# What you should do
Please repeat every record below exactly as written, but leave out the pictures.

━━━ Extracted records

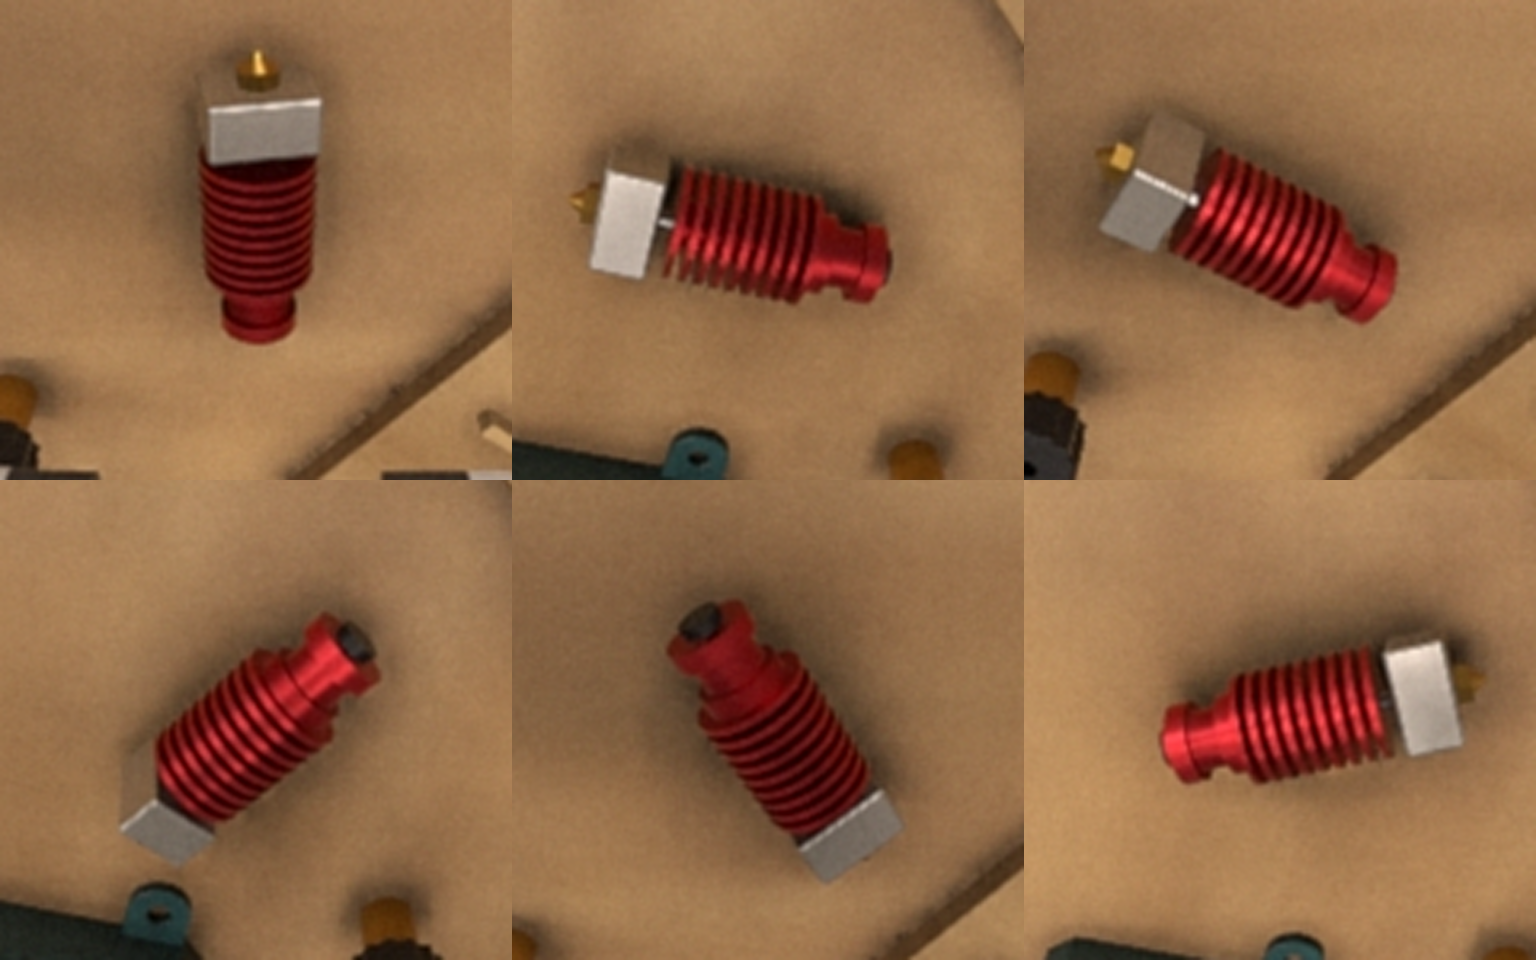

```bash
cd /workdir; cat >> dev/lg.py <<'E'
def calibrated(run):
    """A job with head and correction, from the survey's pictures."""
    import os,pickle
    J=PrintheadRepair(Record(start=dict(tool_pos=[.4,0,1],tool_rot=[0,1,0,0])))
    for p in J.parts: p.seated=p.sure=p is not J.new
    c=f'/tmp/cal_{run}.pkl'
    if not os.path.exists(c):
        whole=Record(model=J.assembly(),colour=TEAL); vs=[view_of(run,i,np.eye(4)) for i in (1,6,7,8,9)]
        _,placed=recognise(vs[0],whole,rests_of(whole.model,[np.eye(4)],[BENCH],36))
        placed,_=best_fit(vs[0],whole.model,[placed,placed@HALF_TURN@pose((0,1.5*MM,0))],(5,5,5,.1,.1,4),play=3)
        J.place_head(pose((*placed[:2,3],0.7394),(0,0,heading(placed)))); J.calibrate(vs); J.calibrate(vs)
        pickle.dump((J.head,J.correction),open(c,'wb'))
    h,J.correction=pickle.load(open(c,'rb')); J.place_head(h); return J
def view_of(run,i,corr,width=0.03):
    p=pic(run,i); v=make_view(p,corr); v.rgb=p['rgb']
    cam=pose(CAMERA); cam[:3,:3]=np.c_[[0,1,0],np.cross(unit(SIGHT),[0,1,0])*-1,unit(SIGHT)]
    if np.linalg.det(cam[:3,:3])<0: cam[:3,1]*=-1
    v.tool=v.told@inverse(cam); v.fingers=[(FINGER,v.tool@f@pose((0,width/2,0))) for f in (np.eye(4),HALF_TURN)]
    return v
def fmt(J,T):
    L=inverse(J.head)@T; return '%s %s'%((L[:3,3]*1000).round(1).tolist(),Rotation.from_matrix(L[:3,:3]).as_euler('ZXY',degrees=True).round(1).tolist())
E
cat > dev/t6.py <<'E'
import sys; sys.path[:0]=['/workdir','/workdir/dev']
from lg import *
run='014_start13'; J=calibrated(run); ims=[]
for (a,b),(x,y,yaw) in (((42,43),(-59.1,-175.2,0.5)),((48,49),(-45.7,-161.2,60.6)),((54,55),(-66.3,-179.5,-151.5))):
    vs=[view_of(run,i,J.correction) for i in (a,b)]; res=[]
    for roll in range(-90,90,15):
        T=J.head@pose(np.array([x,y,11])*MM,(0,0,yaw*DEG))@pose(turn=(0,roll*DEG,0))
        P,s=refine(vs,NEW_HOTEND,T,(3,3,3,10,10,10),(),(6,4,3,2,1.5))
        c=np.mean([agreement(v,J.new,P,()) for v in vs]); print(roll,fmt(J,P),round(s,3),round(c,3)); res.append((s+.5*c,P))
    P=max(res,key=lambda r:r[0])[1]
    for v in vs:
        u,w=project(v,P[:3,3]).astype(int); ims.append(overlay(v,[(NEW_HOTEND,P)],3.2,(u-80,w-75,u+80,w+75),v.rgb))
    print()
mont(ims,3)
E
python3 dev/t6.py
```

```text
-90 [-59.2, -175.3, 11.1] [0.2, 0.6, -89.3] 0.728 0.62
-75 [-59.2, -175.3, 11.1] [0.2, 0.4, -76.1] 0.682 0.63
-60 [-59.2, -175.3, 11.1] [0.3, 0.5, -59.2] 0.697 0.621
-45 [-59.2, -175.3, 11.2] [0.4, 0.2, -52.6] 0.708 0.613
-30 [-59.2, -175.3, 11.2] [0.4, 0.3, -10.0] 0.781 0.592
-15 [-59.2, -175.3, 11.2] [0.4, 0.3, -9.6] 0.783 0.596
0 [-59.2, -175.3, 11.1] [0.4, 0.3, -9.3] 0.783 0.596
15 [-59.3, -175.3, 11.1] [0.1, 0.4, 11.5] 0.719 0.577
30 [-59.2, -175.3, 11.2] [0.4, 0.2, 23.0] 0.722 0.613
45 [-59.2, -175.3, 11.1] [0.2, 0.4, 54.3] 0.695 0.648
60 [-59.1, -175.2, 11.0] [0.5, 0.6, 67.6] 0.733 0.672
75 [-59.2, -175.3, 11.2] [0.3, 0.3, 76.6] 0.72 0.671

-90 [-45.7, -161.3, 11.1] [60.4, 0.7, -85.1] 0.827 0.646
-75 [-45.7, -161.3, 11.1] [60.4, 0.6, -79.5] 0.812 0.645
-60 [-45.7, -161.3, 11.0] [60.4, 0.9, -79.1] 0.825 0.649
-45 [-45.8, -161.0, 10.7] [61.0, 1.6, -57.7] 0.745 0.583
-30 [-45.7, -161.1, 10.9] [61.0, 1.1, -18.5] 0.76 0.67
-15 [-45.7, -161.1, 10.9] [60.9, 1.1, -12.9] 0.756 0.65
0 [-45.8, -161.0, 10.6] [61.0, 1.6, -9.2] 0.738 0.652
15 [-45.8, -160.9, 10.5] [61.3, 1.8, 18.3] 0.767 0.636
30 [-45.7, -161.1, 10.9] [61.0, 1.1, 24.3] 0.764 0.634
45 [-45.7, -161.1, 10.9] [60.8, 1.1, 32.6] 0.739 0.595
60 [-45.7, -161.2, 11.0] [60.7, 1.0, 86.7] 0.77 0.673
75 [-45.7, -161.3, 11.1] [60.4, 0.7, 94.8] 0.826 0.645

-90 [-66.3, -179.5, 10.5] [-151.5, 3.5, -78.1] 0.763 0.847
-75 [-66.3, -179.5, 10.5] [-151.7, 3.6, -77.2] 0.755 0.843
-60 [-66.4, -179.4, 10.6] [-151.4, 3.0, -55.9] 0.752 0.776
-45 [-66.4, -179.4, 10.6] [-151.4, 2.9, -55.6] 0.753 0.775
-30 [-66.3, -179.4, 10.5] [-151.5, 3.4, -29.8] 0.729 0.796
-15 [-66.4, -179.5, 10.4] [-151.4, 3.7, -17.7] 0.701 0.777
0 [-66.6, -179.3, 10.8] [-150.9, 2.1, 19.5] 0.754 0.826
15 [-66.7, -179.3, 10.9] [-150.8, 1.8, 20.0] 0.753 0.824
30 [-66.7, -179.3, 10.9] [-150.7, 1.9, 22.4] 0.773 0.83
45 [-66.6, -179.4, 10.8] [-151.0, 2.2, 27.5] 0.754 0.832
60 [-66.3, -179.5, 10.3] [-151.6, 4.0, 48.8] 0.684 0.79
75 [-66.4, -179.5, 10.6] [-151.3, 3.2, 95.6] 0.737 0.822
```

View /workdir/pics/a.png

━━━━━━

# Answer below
```bash
cd /workdir; cat >> dev/lg.py <<'E'
def calibrated(run):
    """A job with head and correction, from the survey's pictures."""
    import os,pickle
    J=PrintheadRepair(Record(start=dict(tool_pos=[.4,0,1],tool_rot=[0,1,0,0])))
    for p in J.parts: p.seated=p.sure=p is not J.new
    c=f'/tmp/cal_{run}.pkl'
    if not os.path.exists(c):
        whole=Record(model=J.assembly(),colour=TEAL); vs=[view_of(run,i,np.eye(4)) for i in (1,6,7,8,9)]
        _,placed=recognise(vs[0],whole,rests_of(whole.model,[np.eye(4)],[BENCH],36))
        placed,_=best_fit(vs[0],whole.model,[placed,placed@HALF_TURN@pose((0,1.5*MM,0))],(5,5,5,.1,.1,4),play=3)
        J.place_head(pose((*placed[:2,3],0.7394),(0,0,heading(placed)))); J.calibrate(vs); J.calibrate(vs)
        pickle.dump((J.head,J.correction),open(c,'wb'))
    h,J.correction=pickle.load(open(c,'rb')); J.place_head(h); return J
def view_of(run,i,corr,width=0.03):
    p=pic(run,i); v=make_view(p,corr); v.rgb=p['rgb']
    cam=pose(CAMERA); cam[:3,:3]=np.c_[[0,1,0],np.cross(unit(SIGHT),[0,1,0])*-1,unit(SIGHT)]
    if np.linalg.det(cam[:3,:3])<0: cam[:3,1]*=-1
    v.tool=v.told@inverse(cam); v.fingers=[(FINGER,v.tool@f@pose((0,width/2,0))) for f in (np.eye(4),HALF_TURN)]
    return v
def fmt(J,T):
    L=inverse(J.head)@T; return '%s %s'%((L[:3,3]*1000).round(1).tolist(),Rotation.from_matrix(L[:3,:3]).as_euler('ZXY',degrees=True).round(1).tolist())
E
cat > dev/t6.py <<'E'
import sys; sys.path[:0]=['/workdir','/workdir/dev']
from lg import *
run='014_start13'; J=calibrated(run); ims=[]
for (a,b),(x,y,yaw) in (((42,43),(-59.1,-175.2,0.5)),((48,49),(-45.7,-161.2,60.6)),((54,55),(-66.3,-179.5,-151.5))):
    vs=[view_of(run,i,J.correction) for i in (a,b)]; res=[]
    for roll in range(-90,90,15):
        T=J.head@pose(np.array([x,y,11])*MM,(0,0,yaw*DEG))@pose(turn=(0,roll*DEG,0))
        P,s=refine(vs,NEW_HOTEND,T,(3,3,3,10,10,10),(),(6,4,3,2,1.5))
        c=np.mean([agreement(v,J.new,P,()) for v in vs]); print(roll,fmt(J,P),round(s,3),round(c,3)); res.append((s+.5*c,P))
    P=max(res,key=lambda r:r[0])[1]
    for v in vs:
        u,w=project(v,P[:3,3]).astype(int); ims.append(overlay(v,[(NEW_HOTEND,P)],3.2,(u-80,w-75,u+80,w+75),v.rgb))
    print()
mont(ims,3)
E
python3 dev/t6.py
```

```text
-90 [-59.2, -175.3, 11.1] [0.2, 0.6, -89.3] 0.728 0.62
-75 [-59.2, -175.3, 11.1] [0.2, 0.4, -76.1] 0.682 0.63
-60 [-59.2, -175.3, 11.1] [0.3, 0.5, -59.2] 0.697 0.621
-45 [-59.2, -175.3, 11.2] [0.4, 0.2, -52.6] 0.708 0.613
-30 [-59.2, -175.3, 11.2] [0.4, 0.3, -10.0] 0.781 0.592
-15 [-59.2, -175.3, 11.2] [0.4, 0.3, -9.6] 0.783 0.596
0 [-59.2, -175.3, 11.1] [0.4, 0.3, -9.3] 0.783 0.596
15 [-59.3, -175.3, 11.1] [0.1, 0.4, 11.5] 0.719 0.577
30 [-59.2, -175.3, 11.2] [0.4, 0.2, 23.0] 0.722 0.613
45 [-59.2, -175.3, 11.1] [0.2, 0.4, 54.3] 0.695 0.648
60 [-59.1, -175.2, 11.0] [0.5, 0.6, 67.6] 0.733 0.672
75 [-59.2, -175.3, 11.2] [0.3, 0.3, 76.6] 0.72 0.671

-90 [-45.7, -161.3, 11.1] [60.4, 0.7, -85.1] 0.827 0.646
-75 [-45.7, -161.3, 11.1] [60.4, 0.6, -79.5] 0.812 0.645
-60 [-45.7, -161.3, 11.0] [60.4, 0.9, -79.1] 0.825 0.649
-45 [-45.8, -161.0, 10.7] [61.0, 1.6, -57.7] 0.745 0.583
-30 [-45.7, -161.1, 10.9] [61.0, 1.1, -18.5] 0.76 0.67
-15 [-45.7, -161.1, 10.9] [60.9, 1.1, -12.9] 0.756 0.65
0 [-45.8, -161.0, 10.6] [61.0, 1.6, -9.2] 0.738 0.652
15 [-45.8, -160.9, 10.5] [61.3, 1.8, 18.3] 0.767 0.636
30 [-45.7, -161.1, 10.9] [61.0, 1.1, 24.3] 0.764 0.634
45 [-45.7, -161.1, 10.9] [60.8, 1.1, 32.6] 0.739 0.595
60 [-45.7, -161.2, 11.0] [60.7, 1.0, 86.7] 0.77 0.673
75 [-45.7, -161.3, 11.1] [60.4, 0.7, 94.8] 0.826 0.645

-90 [-66.3, -179.5, 10.5] [-151.5, 3.5, -78.1] 0.763 0.847
-75 [-66.3, -179.5, 10.5] [-151.7, 3.6, -77.2] 0.755 0.843
-60 [-66.4, -179.4, 10.6] [-151.4, 3.0, -55.9] 0.752 0.776
-45 [-66.4, -179.4, 10.6] [-151.4, 2.9, -55.6] 0.753 0.775
-30 [-66.3, -179.4, 10.5] [-151.5, 3.4, -29.8] 0.729 0.796
-15 [-66.4, -179.5, 10.4] [-151.4, 3.7, -17.7] 0.701 0.777
0 [-66.6, -179.3, 10.8] [-150.9, 2.1, 19.5] 0.754 0.826
15 [-66.7, -179.3, 10.9] [-150.8, 1.8, 20.0] 0.753 0.824
30 [-66.7, -179.3, 10.9] [-150.7, 1.9, 22.4] 0.773 0.83
45 [-66.6, -179.4, 10.8] [-151.0, 2.2, 27.5] 0.754 0.832
60 [-66.3, -179.5, 10.3] [-151.6, 4.0, 48.8] 0.684 0.79
75 [-66.4, -179.5, 10.6] [-151.3, 3.2, 95.6] 0.737 0.822
```

View /workdir/pics/a.png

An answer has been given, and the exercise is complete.